APRÈS LA TEMPÊTE… LA SÉCHERESSE
Près de six mois après l’ouragan, l’avenir paraît toujours incertain pour les habitants de la bourgade, dont un grand nombre travaille illégalement en République Dominicaine. Sur 85 enfants baptisés récemment à l’église Notre-Dame de la Merci, seulement 15 pères étaient présents à la cérémonie religieuse, ajoute le curé. Les autres se démènent de l’autre côté de la frontière.

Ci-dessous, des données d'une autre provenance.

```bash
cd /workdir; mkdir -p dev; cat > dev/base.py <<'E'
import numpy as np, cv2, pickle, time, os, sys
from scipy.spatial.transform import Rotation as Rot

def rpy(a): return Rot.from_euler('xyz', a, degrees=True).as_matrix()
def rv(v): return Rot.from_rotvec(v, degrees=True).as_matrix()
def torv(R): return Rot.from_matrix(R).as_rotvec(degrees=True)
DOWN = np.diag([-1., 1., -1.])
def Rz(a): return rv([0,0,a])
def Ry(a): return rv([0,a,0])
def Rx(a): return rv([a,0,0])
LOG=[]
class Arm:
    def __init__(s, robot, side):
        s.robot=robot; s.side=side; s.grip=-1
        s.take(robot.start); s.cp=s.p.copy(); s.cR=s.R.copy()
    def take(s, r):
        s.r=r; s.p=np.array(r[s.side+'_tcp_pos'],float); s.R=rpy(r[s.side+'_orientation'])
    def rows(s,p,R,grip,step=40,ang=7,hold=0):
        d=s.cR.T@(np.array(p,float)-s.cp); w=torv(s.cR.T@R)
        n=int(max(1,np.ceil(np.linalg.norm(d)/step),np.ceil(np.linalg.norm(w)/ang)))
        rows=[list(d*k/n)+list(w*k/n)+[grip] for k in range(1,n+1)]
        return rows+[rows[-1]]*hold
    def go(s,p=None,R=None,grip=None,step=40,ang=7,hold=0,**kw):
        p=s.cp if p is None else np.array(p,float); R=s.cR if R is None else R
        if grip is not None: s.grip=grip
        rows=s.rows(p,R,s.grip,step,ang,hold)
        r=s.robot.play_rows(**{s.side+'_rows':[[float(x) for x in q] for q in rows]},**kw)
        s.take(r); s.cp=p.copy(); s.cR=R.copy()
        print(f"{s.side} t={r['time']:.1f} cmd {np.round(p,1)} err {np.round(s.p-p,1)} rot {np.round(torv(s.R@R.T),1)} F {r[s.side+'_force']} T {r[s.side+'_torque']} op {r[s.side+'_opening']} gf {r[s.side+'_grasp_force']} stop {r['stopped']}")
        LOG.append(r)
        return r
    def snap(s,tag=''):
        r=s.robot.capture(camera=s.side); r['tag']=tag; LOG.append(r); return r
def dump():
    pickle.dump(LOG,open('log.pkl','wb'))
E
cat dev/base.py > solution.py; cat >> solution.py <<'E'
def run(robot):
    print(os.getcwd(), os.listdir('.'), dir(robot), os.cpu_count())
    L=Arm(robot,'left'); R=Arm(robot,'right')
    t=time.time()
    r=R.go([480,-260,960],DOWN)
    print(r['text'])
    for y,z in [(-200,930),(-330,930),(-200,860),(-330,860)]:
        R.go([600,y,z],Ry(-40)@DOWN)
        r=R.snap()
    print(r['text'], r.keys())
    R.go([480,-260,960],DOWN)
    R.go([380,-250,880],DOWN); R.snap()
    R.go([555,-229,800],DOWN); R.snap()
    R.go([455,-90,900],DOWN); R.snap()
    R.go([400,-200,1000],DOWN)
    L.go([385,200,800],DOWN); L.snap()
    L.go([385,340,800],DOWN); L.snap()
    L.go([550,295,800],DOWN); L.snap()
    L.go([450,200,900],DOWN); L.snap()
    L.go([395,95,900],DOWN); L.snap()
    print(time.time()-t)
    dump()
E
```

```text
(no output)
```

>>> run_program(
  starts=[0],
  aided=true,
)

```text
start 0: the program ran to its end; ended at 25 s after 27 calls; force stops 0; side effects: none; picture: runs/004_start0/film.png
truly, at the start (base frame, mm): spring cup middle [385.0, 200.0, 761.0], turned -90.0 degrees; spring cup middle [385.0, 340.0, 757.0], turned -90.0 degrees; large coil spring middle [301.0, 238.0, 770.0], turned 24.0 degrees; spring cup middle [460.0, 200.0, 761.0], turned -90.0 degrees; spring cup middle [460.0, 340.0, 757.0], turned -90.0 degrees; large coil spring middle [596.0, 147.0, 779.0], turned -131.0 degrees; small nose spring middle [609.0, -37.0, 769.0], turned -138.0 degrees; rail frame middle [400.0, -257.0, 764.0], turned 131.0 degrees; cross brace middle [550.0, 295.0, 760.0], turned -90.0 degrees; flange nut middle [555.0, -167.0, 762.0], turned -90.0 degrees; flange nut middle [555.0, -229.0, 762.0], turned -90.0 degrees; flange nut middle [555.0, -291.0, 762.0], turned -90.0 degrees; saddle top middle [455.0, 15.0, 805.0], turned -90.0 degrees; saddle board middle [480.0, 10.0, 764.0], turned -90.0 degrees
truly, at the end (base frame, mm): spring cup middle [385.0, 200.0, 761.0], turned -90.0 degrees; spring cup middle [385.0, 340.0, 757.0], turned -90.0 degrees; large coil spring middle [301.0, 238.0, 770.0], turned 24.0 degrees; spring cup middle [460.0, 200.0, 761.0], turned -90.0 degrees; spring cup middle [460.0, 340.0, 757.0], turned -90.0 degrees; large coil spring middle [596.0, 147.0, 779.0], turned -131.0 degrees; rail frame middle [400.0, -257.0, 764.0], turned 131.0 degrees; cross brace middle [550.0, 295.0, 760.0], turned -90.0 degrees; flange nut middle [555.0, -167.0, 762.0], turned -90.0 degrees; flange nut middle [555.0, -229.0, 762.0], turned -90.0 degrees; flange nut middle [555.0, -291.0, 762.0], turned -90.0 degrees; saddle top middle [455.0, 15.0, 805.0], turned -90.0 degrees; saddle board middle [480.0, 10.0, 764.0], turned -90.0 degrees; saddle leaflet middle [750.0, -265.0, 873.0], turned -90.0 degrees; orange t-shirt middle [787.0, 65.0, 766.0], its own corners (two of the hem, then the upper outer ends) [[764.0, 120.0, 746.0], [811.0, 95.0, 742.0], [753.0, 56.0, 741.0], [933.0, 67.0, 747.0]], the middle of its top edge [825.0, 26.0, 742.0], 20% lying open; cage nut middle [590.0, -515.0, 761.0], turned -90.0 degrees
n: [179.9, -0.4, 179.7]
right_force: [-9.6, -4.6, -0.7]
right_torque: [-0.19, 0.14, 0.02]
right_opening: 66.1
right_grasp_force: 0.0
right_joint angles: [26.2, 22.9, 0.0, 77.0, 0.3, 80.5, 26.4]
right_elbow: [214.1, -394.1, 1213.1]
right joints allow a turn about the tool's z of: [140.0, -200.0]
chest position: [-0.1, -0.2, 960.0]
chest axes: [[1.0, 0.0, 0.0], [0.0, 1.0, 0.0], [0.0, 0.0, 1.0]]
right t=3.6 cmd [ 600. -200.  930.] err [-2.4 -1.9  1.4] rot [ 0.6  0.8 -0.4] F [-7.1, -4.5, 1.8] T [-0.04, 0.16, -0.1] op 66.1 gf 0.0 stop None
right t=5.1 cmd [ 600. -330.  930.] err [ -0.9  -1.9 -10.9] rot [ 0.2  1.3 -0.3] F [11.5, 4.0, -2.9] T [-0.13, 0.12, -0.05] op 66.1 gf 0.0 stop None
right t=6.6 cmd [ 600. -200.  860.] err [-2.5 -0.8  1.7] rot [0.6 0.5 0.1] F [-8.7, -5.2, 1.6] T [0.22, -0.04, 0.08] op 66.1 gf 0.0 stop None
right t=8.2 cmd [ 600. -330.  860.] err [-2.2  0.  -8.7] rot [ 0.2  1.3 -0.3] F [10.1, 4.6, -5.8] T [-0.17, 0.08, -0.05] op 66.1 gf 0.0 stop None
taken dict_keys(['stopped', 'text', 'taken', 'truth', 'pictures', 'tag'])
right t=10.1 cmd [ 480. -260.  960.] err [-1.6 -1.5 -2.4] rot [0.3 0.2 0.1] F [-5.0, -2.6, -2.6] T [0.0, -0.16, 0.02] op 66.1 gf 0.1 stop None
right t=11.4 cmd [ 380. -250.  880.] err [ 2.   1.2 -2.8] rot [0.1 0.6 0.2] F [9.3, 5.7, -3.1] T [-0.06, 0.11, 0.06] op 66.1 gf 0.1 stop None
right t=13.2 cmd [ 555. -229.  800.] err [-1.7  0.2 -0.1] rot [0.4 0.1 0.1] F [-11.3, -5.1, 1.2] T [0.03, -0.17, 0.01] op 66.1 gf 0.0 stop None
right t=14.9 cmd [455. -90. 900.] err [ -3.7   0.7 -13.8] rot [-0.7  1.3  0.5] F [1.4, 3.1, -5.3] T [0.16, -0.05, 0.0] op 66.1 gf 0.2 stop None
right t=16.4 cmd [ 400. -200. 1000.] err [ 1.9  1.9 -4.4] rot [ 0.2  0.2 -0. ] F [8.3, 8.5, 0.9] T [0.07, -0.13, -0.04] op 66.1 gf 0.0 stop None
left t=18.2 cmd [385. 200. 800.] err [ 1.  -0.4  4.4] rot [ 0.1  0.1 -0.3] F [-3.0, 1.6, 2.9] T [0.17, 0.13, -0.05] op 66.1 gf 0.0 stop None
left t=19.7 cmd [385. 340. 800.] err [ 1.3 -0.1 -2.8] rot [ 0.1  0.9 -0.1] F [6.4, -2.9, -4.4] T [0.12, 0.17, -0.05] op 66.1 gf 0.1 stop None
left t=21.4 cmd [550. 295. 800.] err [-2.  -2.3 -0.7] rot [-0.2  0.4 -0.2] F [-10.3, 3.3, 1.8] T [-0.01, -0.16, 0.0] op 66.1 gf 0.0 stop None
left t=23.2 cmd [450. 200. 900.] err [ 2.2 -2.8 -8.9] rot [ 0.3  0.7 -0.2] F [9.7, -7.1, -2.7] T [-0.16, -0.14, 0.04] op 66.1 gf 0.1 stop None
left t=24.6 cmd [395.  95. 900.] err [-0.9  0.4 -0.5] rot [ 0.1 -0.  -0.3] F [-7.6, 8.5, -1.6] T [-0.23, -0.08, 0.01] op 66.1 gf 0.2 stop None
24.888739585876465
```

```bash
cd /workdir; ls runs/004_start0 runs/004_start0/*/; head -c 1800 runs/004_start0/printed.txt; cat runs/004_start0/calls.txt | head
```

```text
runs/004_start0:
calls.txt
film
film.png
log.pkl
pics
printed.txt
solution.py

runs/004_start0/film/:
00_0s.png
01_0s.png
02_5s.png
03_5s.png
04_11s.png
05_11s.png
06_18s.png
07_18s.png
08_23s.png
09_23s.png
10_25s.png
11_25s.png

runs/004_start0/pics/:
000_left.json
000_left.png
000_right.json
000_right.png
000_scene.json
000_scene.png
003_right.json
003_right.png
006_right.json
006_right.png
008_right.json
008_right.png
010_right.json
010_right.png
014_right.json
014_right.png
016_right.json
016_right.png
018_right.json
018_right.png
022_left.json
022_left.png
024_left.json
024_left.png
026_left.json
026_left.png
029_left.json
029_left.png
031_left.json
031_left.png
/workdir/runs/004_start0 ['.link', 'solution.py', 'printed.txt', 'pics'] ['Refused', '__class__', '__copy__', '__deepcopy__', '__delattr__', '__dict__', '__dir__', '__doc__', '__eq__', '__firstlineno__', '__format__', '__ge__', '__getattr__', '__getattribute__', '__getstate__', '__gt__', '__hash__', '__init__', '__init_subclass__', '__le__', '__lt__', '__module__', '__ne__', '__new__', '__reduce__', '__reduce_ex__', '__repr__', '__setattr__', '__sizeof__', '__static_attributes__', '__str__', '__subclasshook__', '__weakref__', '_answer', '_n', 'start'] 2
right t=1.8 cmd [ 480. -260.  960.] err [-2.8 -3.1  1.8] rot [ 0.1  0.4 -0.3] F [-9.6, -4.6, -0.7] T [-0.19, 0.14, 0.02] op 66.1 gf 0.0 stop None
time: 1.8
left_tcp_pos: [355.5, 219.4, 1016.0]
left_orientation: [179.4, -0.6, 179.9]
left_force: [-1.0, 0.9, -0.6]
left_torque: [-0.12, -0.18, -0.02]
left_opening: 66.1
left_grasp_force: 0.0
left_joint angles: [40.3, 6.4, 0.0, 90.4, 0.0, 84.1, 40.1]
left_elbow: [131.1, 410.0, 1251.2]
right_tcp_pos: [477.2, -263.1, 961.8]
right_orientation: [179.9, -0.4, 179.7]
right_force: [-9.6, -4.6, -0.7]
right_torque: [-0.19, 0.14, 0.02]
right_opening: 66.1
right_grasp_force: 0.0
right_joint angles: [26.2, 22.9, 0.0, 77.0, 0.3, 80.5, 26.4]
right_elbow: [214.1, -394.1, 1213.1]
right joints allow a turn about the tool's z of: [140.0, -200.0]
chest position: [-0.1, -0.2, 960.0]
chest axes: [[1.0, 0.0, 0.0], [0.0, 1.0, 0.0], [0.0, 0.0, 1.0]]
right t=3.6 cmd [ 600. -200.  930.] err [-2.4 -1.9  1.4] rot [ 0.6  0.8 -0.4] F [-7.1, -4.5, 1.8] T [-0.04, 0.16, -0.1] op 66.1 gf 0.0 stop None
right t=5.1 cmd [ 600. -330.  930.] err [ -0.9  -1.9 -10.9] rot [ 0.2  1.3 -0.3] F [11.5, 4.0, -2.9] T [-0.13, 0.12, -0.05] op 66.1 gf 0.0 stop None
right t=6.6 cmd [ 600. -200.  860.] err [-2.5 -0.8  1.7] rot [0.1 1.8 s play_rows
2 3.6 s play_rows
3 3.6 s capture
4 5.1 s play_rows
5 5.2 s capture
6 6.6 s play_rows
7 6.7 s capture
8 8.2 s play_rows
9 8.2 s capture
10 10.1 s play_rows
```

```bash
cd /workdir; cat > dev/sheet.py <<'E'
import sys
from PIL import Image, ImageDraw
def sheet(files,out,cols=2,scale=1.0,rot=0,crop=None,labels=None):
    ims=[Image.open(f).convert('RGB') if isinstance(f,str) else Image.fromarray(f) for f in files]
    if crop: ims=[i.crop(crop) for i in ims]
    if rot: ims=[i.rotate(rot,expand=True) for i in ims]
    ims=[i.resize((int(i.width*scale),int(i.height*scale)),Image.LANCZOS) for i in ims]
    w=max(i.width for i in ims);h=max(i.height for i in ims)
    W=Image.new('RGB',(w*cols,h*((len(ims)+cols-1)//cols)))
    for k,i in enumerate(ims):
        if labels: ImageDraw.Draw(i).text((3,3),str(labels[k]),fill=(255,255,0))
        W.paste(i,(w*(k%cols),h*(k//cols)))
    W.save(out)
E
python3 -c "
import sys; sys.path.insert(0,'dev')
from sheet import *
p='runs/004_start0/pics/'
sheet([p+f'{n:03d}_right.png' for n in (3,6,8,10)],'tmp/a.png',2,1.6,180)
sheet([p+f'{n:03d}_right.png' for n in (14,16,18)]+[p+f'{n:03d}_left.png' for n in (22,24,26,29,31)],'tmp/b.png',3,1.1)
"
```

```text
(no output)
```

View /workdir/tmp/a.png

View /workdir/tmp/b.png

Et, pire encore, les drageons de banane qui ont poussé naturellement dans les plantations deviennent rachitiques à cause de la sécheresse. Nous aurions pu espérer récolter des bananes seulement si on avait pu arroser les drageons, se désole Lucierni Valdera, un planteur entre deux âges. Depuis 1986, l’année marquant la fin de la dictature des Duvalier, on assiste à la coupe effrénée des arbres, ce qui a des conséquences néfastes sur l’environnement et l’agriculture.
L’ESPOIR RENAÎT…
Entre deux complaintes, on sent quand même filtrer l’espoir ; Caritas Haïti a fourni un appui salvateur à six groupes organisés de Robillard. « Un programme de formation et d’encadrement a été lancé par le bureau diocésain du Cap-Haïtien à l’attention des agriculteurs et des éleveurs. Des semences et des outils agricoles ont été offerts aux bénéficiaires », a indiqué Raublin Prophète, technicien agricole de l’institution dans le Diocèse du Cap-Haïtien. Ce dernier s’est démené pour apporter des bananiers dans la région suite à la dévastatrice tempête Sandy. « D’ici l’été prochain, nous espérons récolter des bananes destinées à la vente », lance, l’air confiant, l’un des 500 bénéficiaires directs du programme dans la seule section communale de Robillard.
Le technicien encourage aussi les cultivateurs de Robillard à pérenniser la culture de noix de cajun, de mangues et de cacaos. Renaud Fénélus, 72 ans, est l’un de ceux qui croient dans la politique de pérennisation. « Une livre de cacao se vend actuellement à environ 50 gourdes sur le marché local », a-t-il calculé, les yeux fixés sur son champ contenant une soixantaine de cacaotiers. Dans quatre à 5 ans, je commencerai à obtenir les fruits de mon investissement, espère le septuagénaire.
La lutte contre l’insécurité alimentaire menée par Caritas Haïti ne se fait pas seulement à travers l’agriculture. Des crédits sont aussi offerts aux cultivateurs et micro-entrepreneurs. «Un programme d’élevage à la corde a aussi été développé dans la zone», a souligné Joseph Nélus, membre de l’Union Longuest, un des six groupements soutenus par le bureau diocésain du Cap-Haïtien à travers la paroisse de Robillard. L’organisation gère actuellement une douzaine de chèvres qui seront distribuées progressivement à ses membres. Ce model d’entraide sociale est répété dans d’autres régions du pays.
Une enquête menée par la Coordination nationale de la sécurité alimentaire (CNSA) sur l’impact de la sécheresse et des tempêtes Isaac et Sandy, a montré que la situation d’insécurité alimentaire s’est dégradée de façon très préoccupante avec des taux atteignant en moyenne 39% chez la population rurale vivant dans les zones touchées par la sécheresse et Isaac et 17% dans les zones touchées par Sandy uniquement. En 2011, le niveau d’insécurité alimentaire élevée à l’échelle nationale était de 8%.